Aquello me estaba resultando agradable, pero a la vez deploraba que la cultura masái, una cultura indígena más en
trance de reducción y globalización, participara de un programa espectáculo en
que se reían las supuestas gracias y se sucedían los aplausos programados del
público. El guerrero masái regaló a Pablo Motos una manta tejida en su
tierra y una pulsera que se quitó de su muñeca. Luego hubo de pasar diversas
pruebas como saltar en una cama elástica, lo que se tomó con buen sentido del
humor. Sin embargo, yo pensaba que todo aquello me estaba resultando pueril,
que nuestro mundo es infantiloide y banal, y que aquel guerrero probablemente
estaría pensando que los europeos somos como niños. Pero su pueblo forma parte
ya de la sociedad del espectáculo y cada vez es más penetrado en sus modos de
vida por las concepciones occidentales y la globalización. No son tontos y
saben que resultan exóticos y que son fashion
su aspecto, su estatura, su artesanía, sus leyendas y su carácter irreductible
que lleva a que nunca los masáis
hayan sido esclavizados... Sentí entonces el peso tremendo de un mundo que ya
no permite la diferencia, que solo es posible en el aislamiento cultural o en
contacto con otros pueblos semejantes. Sentí que nuestra civilización es
infantil a la vez que depredadora y que no lograba dar sentido a la existencia
como la que tan clara tenía aquel joven masái
que miraba con firmeza y seguridad y afirmaba no temer a la muerte, ignoro
si porque dentro de sus creencias místicas y religiosas, las cosas tenían un
orden y sentido y el universo tenía alguna armonía que nosotros desconocemos.

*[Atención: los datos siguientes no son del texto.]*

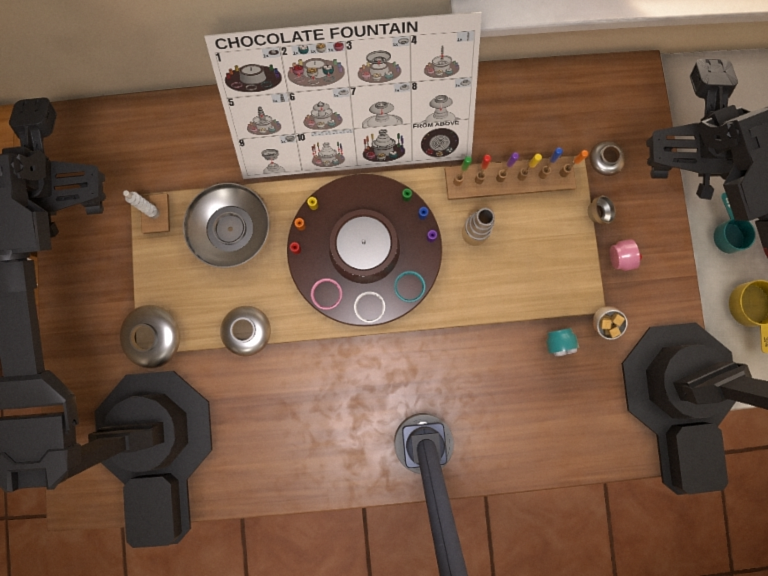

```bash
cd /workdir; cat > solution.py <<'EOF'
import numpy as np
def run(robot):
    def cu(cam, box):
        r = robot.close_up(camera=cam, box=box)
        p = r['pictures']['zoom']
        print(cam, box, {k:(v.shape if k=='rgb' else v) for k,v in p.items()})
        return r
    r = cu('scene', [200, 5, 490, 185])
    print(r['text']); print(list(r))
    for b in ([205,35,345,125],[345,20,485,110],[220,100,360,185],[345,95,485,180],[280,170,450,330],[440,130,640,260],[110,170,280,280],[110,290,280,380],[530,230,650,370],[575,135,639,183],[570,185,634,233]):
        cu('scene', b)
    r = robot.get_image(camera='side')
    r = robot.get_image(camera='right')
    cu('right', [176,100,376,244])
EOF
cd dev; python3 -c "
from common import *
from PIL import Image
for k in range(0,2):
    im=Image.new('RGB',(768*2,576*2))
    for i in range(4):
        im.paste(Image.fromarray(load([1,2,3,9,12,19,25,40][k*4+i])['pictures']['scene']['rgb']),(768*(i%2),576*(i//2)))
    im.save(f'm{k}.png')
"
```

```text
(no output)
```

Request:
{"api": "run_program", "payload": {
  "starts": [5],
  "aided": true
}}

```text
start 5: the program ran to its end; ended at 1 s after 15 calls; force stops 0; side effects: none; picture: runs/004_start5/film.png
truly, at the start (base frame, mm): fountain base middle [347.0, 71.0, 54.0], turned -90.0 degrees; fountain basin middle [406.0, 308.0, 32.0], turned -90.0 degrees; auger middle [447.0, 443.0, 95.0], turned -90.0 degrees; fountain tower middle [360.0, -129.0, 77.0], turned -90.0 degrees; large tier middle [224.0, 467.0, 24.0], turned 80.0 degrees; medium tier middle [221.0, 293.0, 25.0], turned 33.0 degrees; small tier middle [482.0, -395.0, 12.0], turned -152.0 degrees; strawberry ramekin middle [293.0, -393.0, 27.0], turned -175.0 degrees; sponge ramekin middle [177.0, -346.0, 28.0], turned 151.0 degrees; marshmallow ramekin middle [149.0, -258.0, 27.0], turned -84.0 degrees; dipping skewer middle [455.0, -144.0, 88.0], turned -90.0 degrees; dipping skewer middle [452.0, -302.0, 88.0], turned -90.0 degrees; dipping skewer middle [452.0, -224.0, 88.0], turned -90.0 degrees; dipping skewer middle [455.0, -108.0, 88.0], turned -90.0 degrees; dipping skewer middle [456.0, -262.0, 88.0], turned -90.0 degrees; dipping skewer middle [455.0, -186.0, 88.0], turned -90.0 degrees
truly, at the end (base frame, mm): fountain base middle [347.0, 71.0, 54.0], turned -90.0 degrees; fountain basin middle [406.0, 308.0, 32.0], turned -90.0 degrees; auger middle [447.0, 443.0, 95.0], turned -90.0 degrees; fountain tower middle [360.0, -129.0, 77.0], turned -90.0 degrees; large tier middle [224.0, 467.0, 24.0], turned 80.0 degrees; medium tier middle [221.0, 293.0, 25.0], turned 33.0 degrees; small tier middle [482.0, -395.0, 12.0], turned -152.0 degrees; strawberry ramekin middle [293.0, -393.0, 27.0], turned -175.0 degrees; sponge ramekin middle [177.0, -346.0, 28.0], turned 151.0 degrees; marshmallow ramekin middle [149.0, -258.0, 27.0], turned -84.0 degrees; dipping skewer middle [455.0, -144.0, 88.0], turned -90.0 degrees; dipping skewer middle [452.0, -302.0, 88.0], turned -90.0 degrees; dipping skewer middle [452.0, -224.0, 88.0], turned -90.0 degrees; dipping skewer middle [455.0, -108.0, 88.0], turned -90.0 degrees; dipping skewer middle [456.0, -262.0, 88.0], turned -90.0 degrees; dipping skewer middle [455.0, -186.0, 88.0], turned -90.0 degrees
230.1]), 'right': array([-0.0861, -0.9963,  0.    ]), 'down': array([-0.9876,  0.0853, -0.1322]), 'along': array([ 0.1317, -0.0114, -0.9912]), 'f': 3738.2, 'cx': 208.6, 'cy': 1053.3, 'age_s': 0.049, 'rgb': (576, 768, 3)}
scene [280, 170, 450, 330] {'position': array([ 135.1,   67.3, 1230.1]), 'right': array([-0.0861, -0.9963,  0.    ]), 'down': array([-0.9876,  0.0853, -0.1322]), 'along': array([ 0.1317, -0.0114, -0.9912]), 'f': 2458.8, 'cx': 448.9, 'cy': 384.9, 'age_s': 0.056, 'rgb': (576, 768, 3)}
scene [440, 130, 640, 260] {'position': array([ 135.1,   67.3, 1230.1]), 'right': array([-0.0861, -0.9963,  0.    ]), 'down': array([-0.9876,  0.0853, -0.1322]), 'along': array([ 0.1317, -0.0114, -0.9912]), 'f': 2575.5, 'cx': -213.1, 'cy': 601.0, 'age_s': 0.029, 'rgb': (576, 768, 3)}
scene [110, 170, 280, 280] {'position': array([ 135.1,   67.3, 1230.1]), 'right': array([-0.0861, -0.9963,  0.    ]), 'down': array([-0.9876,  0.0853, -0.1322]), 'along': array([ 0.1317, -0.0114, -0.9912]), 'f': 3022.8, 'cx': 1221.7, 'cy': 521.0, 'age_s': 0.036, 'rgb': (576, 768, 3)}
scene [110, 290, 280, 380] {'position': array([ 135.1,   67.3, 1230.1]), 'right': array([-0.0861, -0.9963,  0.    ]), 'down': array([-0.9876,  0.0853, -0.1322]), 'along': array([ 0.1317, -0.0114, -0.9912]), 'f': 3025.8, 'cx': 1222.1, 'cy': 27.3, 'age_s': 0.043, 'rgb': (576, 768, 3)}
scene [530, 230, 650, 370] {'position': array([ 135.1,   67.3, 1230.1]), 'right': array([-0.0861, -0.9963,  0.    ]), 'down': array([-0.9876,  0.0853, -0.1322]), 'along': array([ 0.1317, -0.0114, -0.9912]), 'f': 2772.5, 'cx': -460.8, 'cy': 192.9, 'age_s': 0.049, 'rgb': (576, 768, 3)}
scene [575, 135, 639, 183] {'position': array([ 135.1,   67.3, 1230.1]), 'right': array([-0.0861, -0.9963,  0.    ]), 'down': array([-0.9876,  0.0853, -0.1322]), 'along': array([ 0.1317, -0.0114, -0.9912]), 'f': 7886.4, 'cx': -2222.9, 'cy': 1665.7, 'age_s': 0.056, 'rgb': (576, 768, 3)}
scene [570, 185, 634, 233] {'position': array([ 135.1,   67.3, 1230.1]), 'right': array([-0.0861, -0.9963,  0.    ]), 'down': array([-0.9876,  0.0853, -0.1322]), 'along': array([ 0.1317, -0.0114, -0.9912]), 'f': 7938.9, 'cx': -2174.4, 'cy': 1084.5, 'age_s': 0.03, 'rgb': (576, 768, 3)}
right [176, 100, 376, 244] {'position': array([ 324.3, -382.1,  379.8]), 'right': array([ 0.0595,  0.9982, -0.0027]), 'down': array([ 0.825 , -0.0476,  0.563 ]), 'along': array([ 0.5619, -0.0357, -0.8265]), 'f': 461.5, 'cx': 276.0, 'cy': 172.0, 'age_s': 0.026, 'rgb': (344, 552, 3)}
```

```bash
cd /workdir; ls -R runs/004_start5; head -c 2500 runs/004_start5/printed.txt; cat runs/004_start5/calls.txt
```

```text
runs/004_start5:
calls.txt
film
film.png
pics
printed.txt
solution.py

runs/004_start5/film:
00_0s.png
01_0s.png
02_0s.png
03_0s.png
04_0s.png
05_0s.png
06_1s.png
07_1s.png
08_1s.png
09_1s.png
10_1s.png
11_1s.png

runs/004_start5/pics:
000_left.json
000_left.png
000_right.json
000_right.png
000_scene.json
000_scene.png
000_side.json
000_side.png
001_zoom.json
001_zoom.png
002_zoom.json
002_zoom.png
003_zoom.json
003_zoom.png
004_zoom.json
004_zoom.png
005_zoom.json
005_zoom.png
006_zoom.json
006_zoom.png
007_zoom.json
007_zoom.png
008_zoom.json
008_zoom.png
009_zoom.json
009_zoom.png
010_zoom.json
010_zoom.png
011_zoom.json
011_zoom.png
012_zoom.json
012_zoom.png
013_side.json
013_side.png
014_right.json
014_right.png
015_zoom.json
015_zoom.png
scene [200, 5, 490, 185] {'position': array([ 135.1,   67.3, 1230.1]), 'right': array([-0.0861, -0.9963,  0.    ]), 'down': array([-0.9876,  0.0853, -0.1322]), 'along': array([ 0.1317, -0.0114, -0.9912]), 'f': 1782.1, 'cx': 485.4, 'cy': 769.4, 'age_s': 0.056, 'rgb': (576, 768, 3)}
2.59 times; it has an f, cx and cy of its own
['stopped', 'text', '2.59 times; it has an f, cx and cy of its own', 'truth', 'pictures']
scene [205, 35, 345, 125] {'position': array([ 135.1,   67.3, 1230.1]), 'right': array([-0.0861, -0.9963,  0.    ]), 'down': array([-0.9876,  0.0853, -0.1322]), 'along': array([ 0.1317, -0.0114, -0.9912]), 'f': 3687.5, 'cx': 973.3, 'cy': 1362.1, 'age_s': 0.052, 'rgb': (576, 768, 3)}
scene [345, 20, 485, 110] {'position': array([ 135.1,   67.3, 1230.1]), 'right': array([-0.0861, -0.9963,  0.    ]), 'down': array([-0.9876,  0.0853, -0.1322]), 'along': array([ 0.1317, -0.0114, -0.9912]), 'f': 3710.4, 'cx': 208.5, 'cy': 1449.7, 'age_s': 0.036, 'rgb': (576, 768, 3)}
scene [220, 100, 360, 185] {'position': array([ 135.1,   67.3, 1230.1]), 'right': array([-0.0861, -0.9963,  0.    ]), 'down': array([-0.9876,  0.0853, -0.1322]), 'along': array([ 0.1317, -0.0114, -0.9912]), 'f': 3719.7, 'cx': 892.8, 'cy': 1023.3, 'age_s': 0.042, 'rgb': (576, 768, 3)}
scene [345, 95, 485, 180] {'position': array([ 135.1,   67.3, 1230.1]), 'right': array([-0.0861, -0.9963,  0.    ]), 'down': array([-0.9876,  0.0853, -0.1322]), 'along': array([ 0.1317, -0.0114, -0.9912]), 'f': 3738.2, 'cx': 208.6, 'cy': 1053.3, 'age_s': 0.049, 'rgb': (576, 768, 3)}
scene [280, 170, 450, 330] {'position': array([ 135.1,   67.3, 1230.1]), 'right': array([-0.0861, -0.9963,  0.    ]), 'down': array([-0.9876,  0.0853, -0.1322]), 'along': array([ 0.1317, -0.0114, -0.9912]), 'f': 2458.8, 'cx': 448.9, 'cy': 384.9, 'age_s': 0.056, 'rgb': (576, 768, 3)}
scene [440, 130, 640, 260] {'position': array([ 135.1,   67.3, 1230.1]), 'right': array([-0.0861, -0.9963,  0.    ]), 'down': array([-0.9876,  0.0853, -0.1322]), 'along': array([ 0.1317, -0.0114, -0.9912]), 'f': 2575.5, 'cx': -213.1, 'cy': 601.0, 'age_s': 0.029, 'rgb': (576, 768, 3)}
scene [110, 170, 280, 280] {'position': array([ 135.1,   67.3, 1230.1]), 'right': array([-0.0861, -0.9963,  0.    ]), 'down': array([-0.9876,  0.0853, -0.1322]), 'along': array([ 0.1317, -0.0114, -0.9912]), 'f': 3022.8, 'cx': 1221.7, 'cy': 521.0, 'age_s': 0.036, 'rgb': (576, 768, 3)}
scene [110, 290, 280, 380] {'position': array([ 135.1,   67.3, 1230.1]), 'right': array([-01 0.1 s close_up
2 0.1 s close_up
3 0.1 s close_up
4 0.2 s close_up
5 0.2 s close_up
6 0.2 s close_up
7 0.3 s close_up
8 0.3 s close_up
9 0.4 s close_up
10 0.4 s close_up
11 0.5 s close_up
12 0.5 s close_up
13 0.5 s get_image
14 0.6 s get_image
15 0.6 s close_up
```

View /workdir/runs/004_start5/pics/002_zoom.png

No sé, sentí una honda inquietud por que aquel guerrero formara parte de una
empresa dedicada a la moda glamourosa
y a la frivolidad que trae productos masái
que son vendidos a altos precios como complementos exóticos. Sin embargo,
esta realidad estaba permitiendo que mil cuatrocientas mujeres masái recibieran algo de
dinero a cambio de su trabajo e incluso que la empresa Pikolinos hubiera abierto una escuela en Tanzania como proyecto de colaboración cultural. Sentí que probablemente
todo aquello era bueno y que los masái, como
cualquier pueblo indígena, ha de integrarse, entrar en la globalización,
participar de la economía dineraria y los valores occidentales que intervendrán
para juzgar también sus costumbres ancestrales como la circuncisión de los
varones y la ablación clitorial que se practica a muchas mujeres. Acepté que
todo aquello formaba parte de una evolución lógica e inevitable, que los masái son un reclamo turístico más,
junto a los safaris fotográficos en Kenia
y Tanzania para occidentales
ansiosos de exotismo y con posibilidades económicas. Acepté que era imposible
la supervivencia de modos de cultura autóctonos y que todos los grupos tribales
que han mantenido sus diferencias han de pasar por el cedazo de la civilización
que conocemos, pero esta noche en que vi el programa y a William riendo y saltando en
una cama elástica, jaleado por los aplausos y risas del público, me pareció
sobrecogedoramente pobre nuestro mundo, pobre e inmaduro. Solo faltó que cambiara
de canal y entrara en Gran Hermano y
viera a otros jóvenes en una habitación haciendo no sé qué pero demoledoramente
imbécil, y me di cuenta de lo que les espera a estos masái cuando sean oportunamente reconvertidos a nuestros esquemas
no sé si llamarlos existenciales o esta palabra ya es demasiado grandilocuente
para reflejar lo que realmente parecemos.